لَقَدْ كُنتَ فِي غَفْلَةٍ مِّنْ هَذَا فَكَشَفْنَا عَنكَ غِطَاءكَ فَبَصَرُكَ الْيَوْمَ حَدِيدٌ
Lekad kunte fî gafletin min hâzâ fe keşefnâ anke gıtâeke fe besarukel yevme hadîdun.
Diyanet İşleri = (Ona) “Andolsun ki sen bundan gaflette idin. Şimdi gaflet perdeni açtık; artık bugün gözün keskindir” (denir.)
Abdulbaki Gölpınarlı = Andolsun ki gafletteydin bundan, derken perdeyi kaldırdık gözünden, artık gözün keskin bugün.
Abdullah Parlıyan = Allah buyuracak: “Gerçekten sen, bu günün geleceğini ummazdın. Artık bugün senden perdeyi kaldırıverdik, o nedenle bugün, gözün oldukça keskindir.”

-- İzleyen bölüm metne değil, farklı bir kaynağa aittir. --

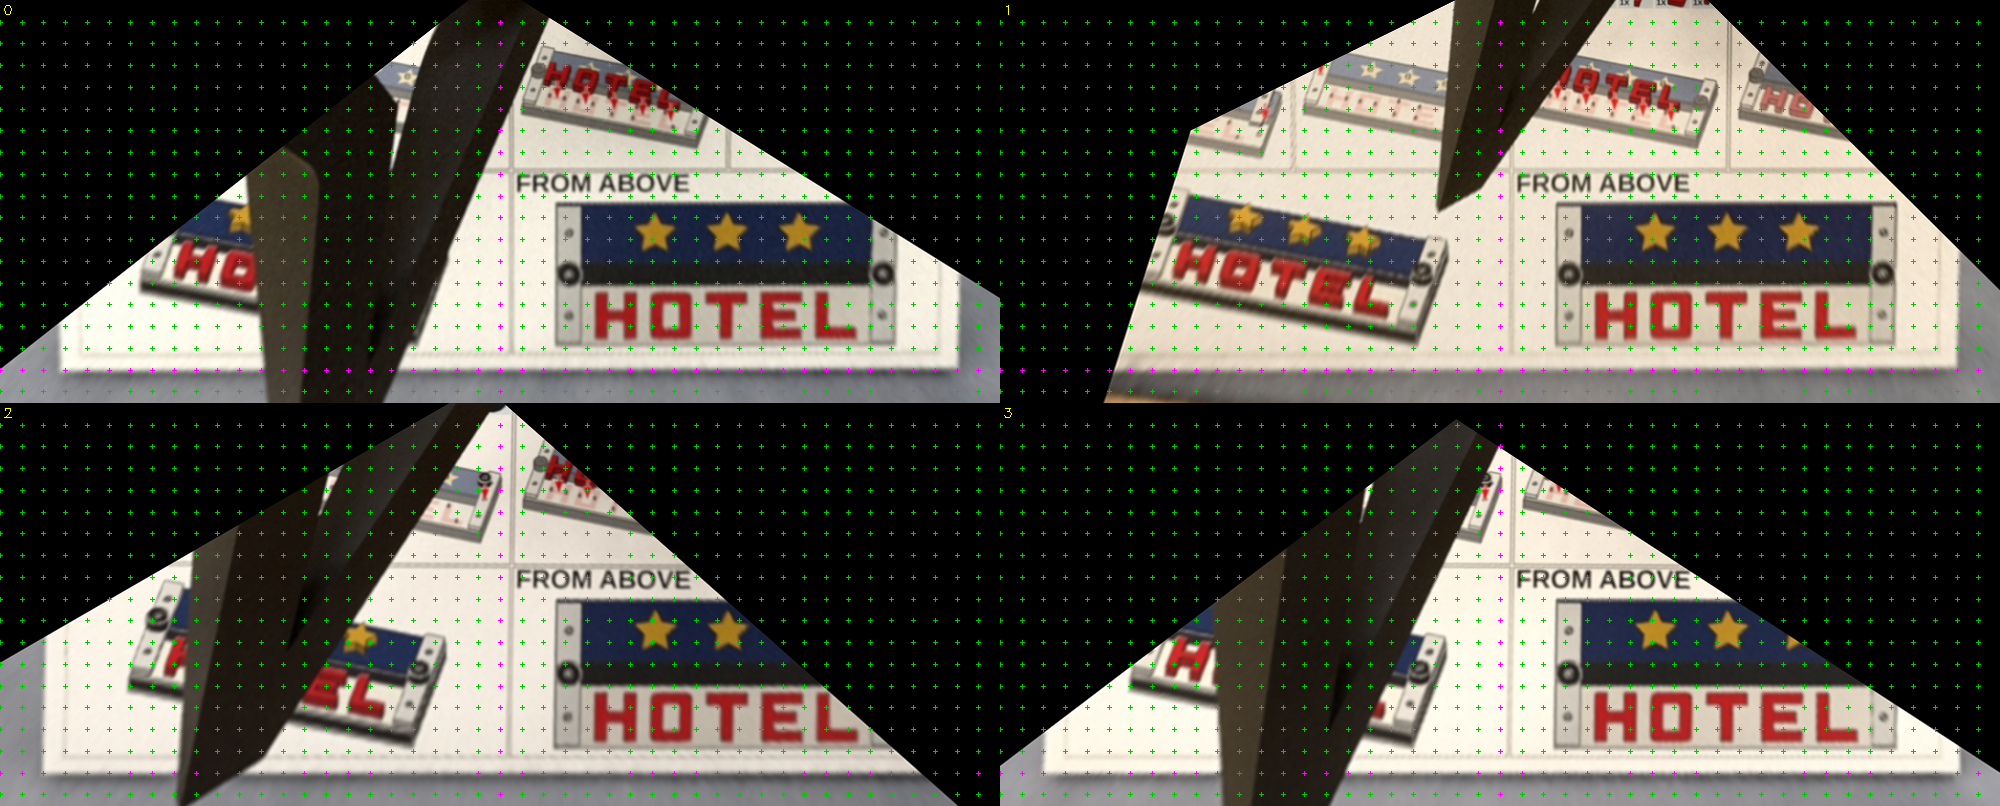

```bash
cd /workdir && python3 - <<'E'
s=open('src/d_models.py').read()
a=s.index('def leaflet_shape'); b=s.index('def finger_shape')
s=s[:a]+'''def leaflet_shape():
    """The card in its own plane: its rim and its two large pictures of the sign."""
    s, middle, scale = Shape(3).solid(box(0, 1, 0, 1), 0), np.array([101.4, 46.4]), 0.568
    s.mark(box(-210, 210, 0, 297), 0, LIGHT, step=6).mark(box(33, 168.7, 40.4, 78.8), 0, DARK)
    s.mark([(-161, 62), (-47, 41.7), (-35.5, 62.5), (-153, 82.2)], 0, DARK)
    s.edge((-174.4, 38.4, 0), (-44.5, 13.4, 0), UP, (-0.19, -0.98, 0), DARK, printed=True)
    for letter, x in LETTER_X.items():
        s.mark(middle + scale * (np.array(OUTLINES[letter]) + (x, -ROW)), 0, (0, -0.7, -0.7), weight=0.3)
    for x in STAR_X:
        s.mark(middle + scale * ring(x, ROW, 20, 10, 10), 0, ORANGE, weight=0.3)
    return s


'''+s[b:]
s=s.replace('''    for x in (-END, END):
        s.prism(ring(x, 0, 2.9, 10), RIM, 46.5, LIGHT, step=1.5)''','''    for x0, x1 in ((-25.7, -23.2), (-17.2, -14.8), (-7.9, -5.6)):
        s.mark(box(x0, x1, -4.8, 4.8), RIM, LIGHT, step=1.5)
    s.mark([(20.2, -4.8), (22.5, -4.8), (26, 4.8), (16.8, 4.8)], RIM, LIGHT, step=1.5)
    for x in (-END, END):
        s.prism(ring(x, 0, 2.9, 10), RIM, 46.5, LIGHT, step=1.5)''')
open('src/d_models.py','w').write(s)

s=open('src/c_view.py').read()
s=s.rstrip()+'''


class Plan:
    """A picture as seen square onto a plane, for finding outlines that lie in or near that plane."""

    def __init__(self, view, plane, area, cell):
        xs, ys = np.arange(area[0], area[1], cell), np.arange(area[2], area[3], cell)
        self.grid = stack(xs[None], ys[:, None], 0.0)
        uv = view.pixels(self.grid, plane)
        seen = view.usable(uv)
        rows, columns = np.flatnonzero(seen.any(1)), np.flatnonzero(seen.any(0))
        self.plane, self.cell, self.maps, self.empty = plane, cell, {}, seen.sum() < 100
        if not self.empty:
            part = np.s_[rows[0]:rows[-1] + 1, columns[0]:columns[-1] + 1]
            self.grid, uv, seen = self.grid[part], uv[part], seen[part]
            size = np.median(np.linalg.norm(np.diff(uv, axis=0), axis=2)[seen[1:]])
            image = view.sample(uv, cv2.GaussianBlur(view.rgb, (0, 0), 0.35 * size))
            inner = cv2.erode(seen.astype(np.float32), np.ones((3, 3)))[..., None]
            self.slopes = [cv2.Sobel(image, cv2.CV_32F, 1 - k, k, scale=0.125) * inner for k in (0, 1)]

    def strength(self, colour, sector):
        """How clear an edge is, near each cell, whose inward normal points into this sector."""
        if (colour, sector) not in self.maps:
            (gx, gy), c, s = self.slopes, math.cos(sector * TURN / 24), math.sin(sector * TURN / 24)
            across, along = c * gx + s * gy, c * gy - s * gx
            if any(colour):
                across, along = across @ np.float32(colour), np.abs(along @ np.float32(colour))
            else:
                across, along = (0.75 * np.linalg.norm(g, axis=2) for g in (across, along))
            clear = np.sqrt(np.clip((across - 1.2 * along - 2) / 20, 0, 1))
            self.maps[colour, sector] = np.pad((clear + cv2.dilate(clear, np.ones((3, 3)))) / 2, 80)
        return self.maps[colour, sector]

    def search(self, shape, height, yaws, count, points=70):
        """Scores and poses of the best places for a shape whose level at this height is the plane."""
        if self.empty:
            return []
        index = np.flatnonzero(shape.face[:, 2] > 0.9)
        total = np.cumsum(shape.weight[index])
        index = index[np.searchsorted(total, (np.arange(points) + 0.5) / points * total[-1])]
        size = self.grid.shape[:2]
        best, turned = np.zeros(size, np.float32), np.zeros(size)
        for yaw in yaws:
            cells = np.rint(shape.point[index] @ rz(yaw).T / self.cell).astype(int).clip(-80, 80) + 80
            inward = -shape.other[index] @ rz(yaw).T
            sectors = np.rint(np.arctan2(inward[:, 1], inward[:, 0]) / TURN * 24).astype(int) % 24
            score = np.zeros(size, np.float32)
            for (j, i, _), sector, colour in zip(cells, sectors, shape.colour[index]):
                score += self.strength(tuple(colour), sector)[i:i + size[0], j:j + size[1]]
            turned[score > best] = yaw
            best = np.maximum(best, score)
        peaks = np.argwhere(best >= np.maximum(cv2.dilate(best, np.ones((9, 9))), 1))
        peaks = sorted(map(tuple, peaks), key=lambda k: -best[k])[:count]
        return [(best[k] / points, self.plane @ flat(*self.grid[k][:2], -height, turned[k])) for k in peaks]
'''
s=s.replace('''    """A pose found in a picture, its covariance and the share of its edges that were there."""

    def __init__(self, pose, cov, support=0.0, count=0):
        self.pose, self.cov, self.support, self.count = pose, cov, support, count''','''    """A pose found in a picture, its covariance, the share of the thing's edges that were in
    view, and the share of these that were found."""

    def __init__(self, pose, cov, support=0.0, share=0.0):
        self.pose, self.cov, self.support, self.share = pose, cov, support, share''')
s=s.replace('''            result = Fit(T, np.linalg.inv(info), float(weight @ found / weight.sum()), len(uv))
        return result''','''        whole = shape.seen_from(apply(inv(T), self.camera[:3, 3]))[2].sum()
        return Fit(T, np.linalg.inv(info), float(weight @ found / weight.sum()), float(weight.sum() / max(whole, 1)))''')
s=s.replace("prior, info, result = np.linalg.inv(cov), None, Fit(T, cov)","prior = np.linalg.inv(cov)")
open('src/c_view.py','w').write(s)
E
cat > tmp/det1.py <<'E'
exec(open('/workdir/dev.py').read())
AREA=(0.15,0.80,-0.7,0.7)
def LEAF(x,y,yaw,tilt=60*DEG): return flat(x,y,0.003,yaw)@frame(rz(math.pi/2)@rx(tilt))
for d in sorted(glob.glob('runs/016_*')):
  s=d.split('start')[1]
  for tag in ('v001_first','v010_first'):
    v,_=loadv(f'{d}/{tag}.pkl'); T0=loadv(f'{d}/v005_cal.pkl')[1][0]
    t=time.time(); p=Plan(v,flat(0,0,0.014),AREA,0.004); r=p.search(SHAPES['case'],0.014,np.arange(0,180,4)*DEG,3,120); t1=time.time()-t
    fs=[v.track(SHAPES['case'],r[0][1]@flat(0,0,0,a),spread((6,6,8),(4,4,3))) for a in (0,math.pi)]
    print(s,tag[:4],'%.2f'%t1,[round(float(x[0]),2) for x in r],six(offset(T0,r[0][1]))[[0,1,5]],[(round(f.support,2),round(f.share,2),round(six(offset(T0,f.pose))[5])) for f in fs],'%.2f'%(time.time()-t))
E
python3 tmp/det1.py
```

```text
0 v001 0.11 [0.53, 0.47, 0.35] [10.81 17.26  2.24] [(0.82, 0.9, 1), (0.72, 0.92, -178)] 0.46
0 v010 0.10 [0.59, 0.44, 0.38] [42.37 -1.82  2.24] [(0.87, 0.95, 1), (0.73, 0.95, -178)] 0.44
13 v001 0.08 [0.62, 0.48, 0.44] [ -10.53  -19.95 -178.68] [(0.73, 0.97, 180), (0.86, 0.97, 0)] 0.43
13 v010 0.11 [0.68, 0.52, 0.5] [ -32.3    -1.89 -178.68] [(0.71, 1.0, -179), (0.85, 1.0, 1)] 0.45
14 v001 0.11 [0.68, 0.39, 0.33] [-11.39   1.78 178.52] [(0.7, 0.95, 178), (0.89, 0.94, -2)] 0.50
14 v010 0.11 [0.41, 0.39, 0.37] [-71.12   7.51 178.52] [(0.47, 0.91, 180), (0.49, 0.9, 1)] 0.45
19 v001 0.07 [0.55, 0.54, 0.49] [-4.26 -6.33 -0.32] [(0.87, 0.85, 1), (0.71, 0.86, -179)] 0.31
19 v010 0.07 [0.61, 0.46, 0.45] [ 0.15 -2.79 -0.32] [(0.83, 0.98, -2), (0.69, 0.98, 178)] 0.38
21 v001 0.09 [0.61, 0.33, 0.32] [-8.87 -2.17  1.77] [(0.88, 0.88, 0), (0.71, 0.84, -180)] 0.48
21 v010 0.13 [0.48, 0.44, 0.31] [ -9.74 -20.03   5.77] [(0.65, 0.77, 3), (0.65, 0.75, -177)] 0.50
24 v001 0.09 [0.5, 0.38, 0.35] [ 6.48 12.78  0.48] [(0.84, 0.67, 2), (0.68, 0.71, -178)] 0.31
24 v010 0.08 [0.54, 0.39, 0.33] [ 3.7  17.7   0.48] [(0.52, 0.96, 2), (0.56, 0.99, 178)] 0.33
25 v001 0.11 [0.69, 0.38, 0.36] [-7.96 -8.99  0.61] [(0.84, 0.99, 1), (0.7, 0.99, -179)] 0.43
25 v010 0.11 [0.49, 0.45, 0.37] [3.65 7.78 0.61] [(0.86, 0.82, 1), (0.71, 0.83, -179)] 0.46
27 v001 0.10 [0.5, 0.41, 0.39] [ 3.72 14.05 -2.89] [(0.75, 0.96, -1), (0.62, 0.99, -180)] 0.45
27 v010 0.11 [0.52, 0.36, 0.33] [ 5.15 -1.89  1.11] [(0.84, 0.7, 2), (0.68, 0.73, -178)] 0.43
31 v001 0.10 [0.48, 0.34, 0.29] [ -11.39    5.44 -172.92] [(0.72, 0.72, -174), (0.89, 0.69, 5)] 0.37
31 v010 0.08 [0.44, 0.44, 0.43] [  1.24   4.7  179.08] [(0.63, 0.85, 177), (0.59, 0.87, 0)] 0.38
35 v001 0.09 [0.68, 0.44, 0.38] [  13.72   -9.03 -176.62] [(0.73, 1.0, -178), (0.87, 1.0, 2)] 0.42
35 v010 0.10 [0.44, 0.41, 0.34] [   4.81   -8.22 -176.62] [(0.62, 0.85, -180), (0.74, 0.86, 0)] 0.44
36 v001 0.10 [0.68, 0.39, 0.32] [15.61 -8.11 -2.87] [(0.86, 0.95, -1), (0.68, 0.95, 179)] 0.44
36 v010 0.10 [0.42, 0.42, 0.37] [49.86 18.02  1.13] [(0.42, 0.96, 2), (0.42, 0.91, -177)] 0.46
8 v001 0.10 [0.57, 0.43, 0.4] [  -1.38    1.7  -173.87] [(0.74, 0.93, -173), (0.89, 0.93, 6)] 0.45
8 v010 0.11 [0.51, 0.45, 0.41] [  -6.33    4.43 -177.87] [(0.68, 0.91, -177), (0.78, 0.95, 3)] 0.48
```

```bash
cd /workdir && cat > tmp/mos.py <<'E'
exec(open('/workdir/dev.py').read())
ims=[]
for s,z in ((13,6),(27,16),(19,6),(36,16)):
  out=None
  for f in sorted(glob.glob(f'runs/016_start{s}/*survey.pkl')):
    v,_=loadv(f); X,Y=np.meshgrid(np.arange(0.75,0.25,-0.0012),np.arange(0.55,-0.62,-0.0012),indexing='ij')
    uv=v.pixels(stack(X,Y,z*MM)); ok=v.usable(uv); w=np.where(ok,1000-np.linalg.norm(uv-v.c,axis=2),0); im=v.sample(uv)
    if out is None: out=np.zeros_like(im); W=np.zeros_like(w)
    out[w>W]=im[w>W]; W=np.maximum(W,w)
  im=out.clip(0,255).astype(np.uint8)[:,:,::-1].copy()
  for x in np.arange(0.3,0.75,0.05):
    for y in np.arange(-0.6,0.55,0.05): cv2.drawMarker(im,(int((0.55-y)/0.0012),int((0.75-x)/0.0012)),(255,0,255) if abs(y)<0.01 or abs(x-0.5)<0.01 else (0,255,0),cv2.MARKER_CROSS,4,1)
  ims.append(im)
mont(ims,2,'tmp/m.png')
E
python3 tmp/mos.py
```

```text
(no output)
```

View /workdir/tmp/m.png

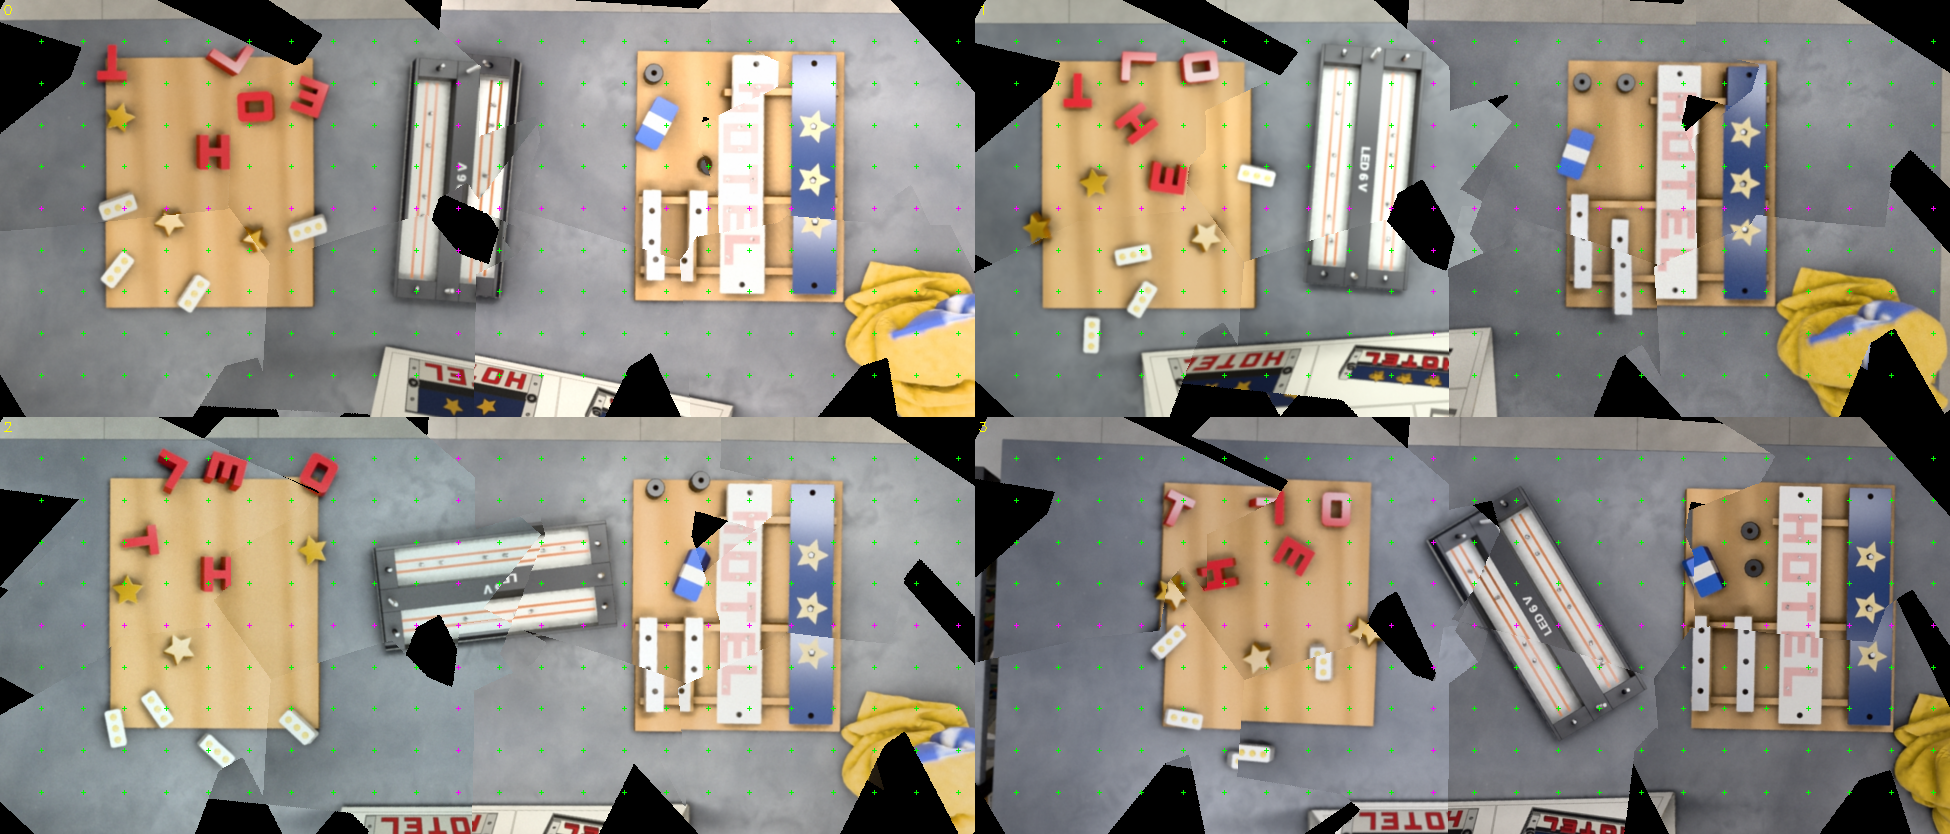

Adem Uğur = Andolsun sen bundan gaflette idin; derhal biz senin perdeni kaldırdık. Bugün artık gözün keskindir (denir).
Ahmed Hulusi = "Andolsun bundan gaflet içinde (kozanda yaşıyor) idin. . . Senden perdeni kaldırdık! Bugün artık görme kuvven pek keskindir!" (denilir).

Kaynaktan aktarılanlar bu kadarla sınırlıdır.